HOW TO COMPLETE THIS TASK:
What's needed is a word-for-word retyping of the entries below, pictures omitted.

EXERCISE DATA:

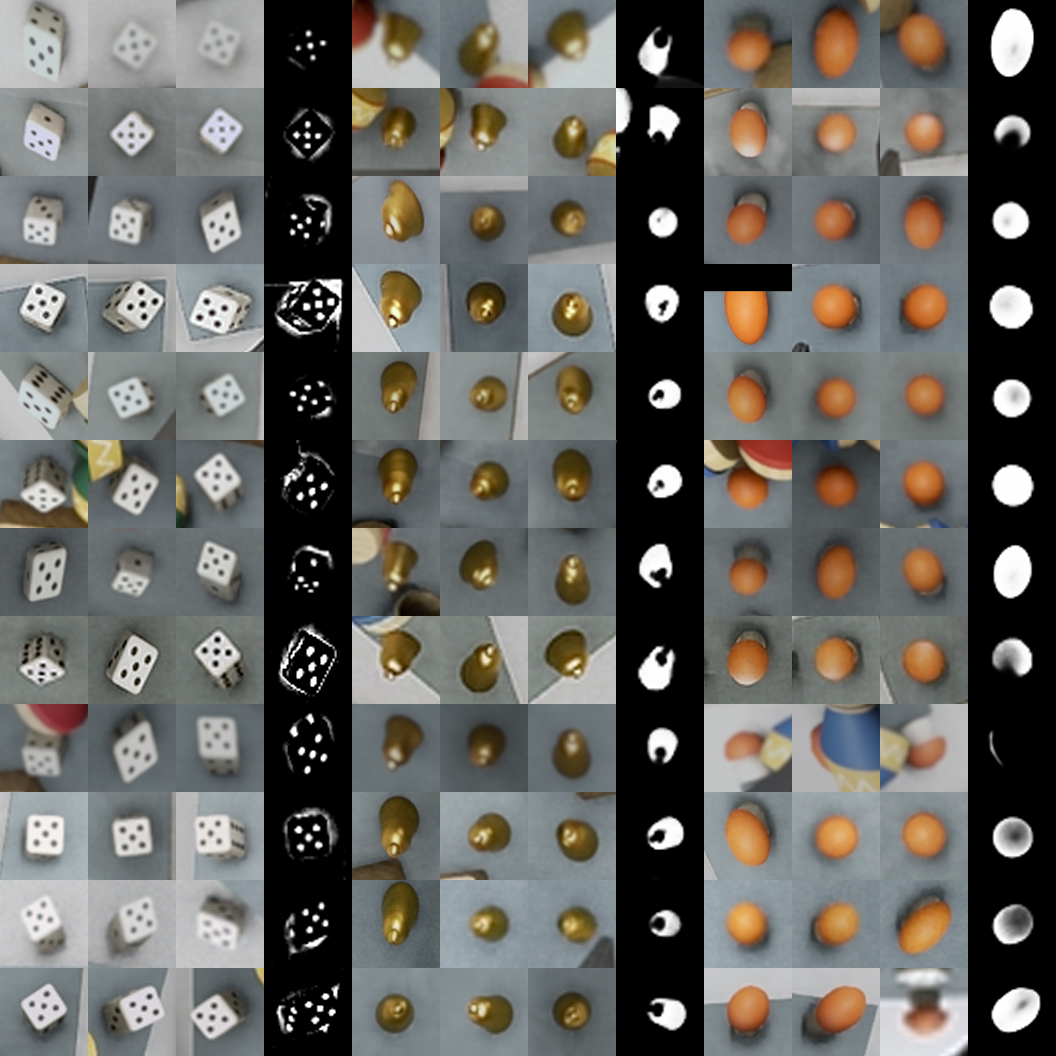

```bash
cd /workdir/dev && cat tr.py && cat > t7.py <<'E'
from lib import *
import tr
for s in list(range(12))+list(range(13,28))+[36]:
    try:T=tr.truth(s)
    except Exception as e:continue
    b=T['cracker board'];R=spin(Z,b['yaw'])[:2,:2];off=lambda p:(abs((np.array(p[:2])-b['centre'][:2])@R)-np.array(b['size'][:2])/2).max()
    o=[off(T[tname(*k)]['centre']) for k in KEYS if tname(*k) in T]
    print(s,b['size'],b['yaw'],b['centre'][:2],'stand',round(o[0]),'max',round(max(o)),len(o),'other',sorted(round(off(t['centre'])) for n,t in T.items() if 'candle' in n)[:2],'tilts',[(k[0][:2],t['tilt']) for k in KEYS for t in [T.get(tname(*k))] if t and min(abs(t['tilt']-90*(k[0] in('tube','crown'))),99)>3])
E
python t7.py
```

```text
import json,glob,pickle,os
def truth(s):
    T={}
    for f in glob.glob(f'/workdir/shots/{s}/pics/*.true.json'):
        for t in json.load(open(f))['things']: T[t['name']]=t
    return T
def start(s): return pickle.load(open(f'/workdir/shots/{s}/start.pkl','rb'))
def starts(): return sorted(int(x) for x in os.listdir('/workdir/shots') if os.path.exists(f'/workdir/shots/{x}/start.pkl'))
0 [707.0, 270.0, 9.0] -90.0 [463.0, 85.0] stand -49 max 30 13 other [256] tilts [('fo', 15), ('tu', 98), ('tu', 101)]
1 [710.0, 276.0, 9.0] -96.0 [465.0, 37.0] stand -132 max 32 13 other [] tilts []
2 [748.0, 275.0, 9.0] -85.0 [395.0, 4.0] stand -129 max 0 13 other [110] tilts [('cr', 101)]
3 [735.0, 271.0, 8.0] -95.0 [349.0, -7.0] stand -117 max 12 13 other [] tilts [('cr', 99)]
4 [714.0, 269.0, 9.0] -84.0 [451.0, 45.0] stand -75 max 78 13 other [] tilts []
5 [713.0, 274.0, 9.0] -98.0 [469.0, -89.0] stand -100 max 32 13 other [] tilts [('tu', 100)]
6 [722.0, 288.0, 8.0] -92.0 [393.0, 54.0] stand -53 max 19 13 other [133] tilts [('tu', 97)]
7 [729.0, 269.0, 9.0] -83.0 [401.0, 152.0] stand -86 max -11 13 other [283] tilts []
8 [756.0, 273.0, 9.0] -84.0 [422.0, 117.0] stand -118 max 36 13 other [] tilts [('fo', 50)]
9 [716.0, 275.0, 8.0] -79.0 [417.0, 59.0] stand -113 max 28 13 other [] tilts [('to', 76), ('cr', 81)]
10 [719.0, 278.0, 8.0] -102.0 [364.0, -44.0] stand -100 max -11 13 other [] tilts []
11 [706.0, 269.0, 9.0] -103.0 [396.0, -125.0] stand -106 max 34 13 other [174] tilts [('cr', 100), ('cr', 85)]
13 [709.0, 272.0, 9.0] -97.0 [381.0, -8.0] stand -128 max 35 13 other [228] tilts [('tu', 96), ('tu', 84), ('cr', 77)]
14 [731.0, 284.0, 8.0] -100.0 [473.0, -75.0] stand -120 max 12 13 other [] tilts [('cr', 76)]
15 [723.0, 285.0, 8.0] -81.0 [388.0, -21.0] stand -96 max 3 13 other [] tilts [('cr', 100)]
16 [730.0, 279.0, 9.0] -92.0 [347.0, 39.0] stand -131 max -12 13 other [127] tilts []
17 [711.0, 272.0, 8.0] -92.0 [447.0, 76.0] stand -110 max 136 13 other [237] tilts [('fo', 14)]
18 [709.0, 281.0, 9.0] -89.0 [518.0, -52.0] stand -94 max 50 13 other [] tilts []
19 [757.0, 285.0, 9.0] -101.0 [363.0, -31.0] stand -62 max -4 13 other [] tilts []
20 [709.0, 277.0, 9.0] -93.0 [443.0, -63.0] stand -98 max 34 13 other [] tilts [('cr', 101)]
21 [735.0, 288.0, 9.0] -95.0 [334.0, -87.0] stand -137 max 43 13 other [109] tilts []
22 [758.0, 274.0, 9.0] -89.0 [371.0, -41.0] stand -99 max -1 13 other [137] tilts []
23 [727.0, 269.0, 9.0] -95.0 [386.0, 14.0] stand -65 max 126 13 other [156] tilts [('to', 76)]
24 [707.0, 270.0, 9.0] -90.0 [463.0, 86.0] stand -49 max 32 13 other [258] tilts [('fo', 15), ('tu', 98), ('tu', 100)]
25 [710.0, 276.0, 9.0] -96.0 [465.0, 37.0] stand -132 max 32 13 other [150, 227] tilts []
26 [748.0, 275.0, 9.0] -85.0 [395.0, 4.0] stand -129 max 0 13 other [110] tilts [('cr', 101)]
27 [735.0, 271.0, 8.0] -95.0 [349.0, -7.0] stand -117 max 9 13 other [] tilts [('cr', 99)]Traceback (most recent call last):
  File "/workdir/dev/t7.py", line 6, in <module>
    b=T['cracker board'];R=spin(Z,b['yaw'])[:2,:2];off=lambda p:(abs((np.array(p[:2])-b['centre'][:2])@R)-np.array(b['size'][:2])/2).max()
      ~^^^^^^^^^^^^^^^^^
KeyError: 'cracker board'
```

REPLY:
```bash
cd /workdir/dev && cat tr.py && cat > t7.py <<'E'
from lib import *
import tr
for s in list(range(12))+list(range(13,28))+[36]:
    try:T=tr.truth(s)
    except Exception as e:continue
    b=T['cracker board'];R=spin(Z,b['yaw'])[:2,:2];off=lambda p:(abs((np.array(p[:2])-b['centre'][:2])@R)-np.array(b['size'][:2])/2).max()
    o=[off(T[tname(*k)]['centre']) for k in KEYS if tname(*k) in T]
    print(s,b['size'],b['yaw'],b['centre'][:2],'stand',round(o[0]),'max',round(max(o)),len(o),'other',sorted(round(off(t['centre'])) for n,t in T.items() if 'candle' in n)[:2],'tilts',[(k[0][:2],t['tilt']) for k in KEYS for t in [T.get(tname(*k))] if t and min(abs(t['tilt']-90*(k[0] in('tube','crown'))),99)>3])
E
python t7.py
```

```text
import json,glob,pickle,os
def truth(s):
    T={}
    for f in glob.glob(f'/workdir/shots/{s}/pics/*.true.json'):
        for t in json.load(open(f))['things']: T[t['name']]=t
    return T
def start(s): return pickle.load(open(f'/workdir/shots/{s}/start.pkl','rb'))
def starts(): return sorted(int(x) for x in os.listdir('/workdir/shots') if os.path.exists(f'/workdir/shots/{x}/start.pkl'))
0 [707.0, 270.0, 9.0] -90.0 [463.0, 85.0] stand -49 max 30 13 other [256] tilts [('fo', 15), ('tu', 98), ('tu', 101)]
1 [710.0, 276.0, 9.0] -96.0 [465.0, 37.0] stand -132 max 32 13 other [] tilts []
2 [748.0, 275.0, 9.0] -85.0 [395.0, 4.0] stand -129 max 0 13 other [110] tilts [('cr', 101)]
3 [735.0, 271.0, 8.0] -95.0 [349.0, -7.0] stand -117 max 12 13 other [] tilts [('cr', 99)]
4 [714.0, 269.0, 9.0] -84.0 [451.0, 45.0] stand -75 max 78 13 other [] tilts []
5 [713.0, 274.0, 9.0] -98.0 [469.0, -89.0] stand -100 max 32 13 other [] tilts [('tu', 100)]
6 [722.0, 288.0, 8.0] -92.0 [393.0, 54.0] stand -53 max 19 13 other [133] tilts [('tu', 97)]
7 [729.0, 269.0, 9.0] -83.0 [401.0, 152.0] stand -86 max -11 13 other [283] tilts []
8 [756.0, 273.0, 9.0] -84.0 [422.0, 117.0] stand -118 max 36 13 other [] tilts [('fo', 50)]
9 [716.0, 275.0, 8.0] -79.0 [417.0, 59.0] stand -113 max 28 13 other [] tilts [('to', 76), ('cr', 81)]
10 [719.0, 278.0, 8.0] -102.0 [364.0, -44.0] stand -100 max -11 13 other [] tilts []
11 [706.0, 269.0, 9.0] -103.0 [396.0, -125.0] stand -106 max 34 13 other [174] tilts [('cr', 100), ('cr', 85)]
13 [709.0, 272.0, 9.0] -97.0 [381.0, -8.0] stand -128 max 35 13 other [228] tilts [('tu', 96), ('tu', 84), ('cr', 77)]
14 [731.0, 284.0, 8.0] -100.0 [473.0, -75.0] stand -120 max 12 13 other [] tilts [('cr', 76)]
15 [723.0, 285.0, 8.0] -81.0 [388.0, -21.0] stand -96 max 3 13 other [] tilts [('cr', 100)]
16 [730.0, 279.0, 9.0] -92.0 [347.0, 39.0] stand -131 max -12 13 other [127] tilts []
17 [711.0, 272.0, 8.0] -92.0 [447.0, 76.0] stand -110 max 136 13 other [237] tilts [('fo', 14)]
18 [709.0, 281.0, 9.0] -89.0 [518.0, -52.0] stand -94 max 50 13 other [] tilts []
19 [757.0, 285.0, 9.0] -101.0 [363.0, -31.0] stand -62 max -4 13 other [] tilts []
20 [709.0, 277.0, 9.0] -93.0 [443.0, -63.0] stand -98 max 34 13 other [] tilts [('cr', 101)]
21 [735.0, 288.0, 9.0] -95.0 [334.0, -87.0] stand -137 max 43 13 other [109] tilts []
22 [758.0, 274.0, 9.0] -89.0 [371.0, -41.0] stand -99 max -1 13 other [137] tilts []
23 [727.0, 269.0, 9.0] -95.0 [386.0, 14.0] stand -65 max 126 13 other [156] tilts [('to', 76)]
24 [707.0, 270.0, 9.0] -90.0 [463.0, 86.0] stand -49 max 32 13 other [258] tilts [('fo', 15), ('tu', 98), ('tu', 100)]
25 [710.0, 276.0, 9.0] -96.0 [465.0, 37.0] stand -132 max 32 13 other [150, 227] tilts []
26 [748.0, 275.0, 9.0] -85.0 [395.0, 4.0] stand -129 max 0 13 other [110] tilts [('cr', 101)]
27 [735.0, 271.0, 8.0] -95.0 [349.0, -7.0] stand -117 max 9 13 other [] tilts [('cr', 99)]Traceback (most recent call last):
  File "/workdir/dev/t7.py", line 6, in <module>
    b=T['cracker board'];R=spin(Z,b['yaw'])[:2,:2];off=lambda p:(abs((np.array(p[:2])-b['centre'][:2])@R)-np.array(b['size'][:2])/2).max()
      ~^^^^^^^^^^^^^^^^^
KeyError: 'cracker board'
```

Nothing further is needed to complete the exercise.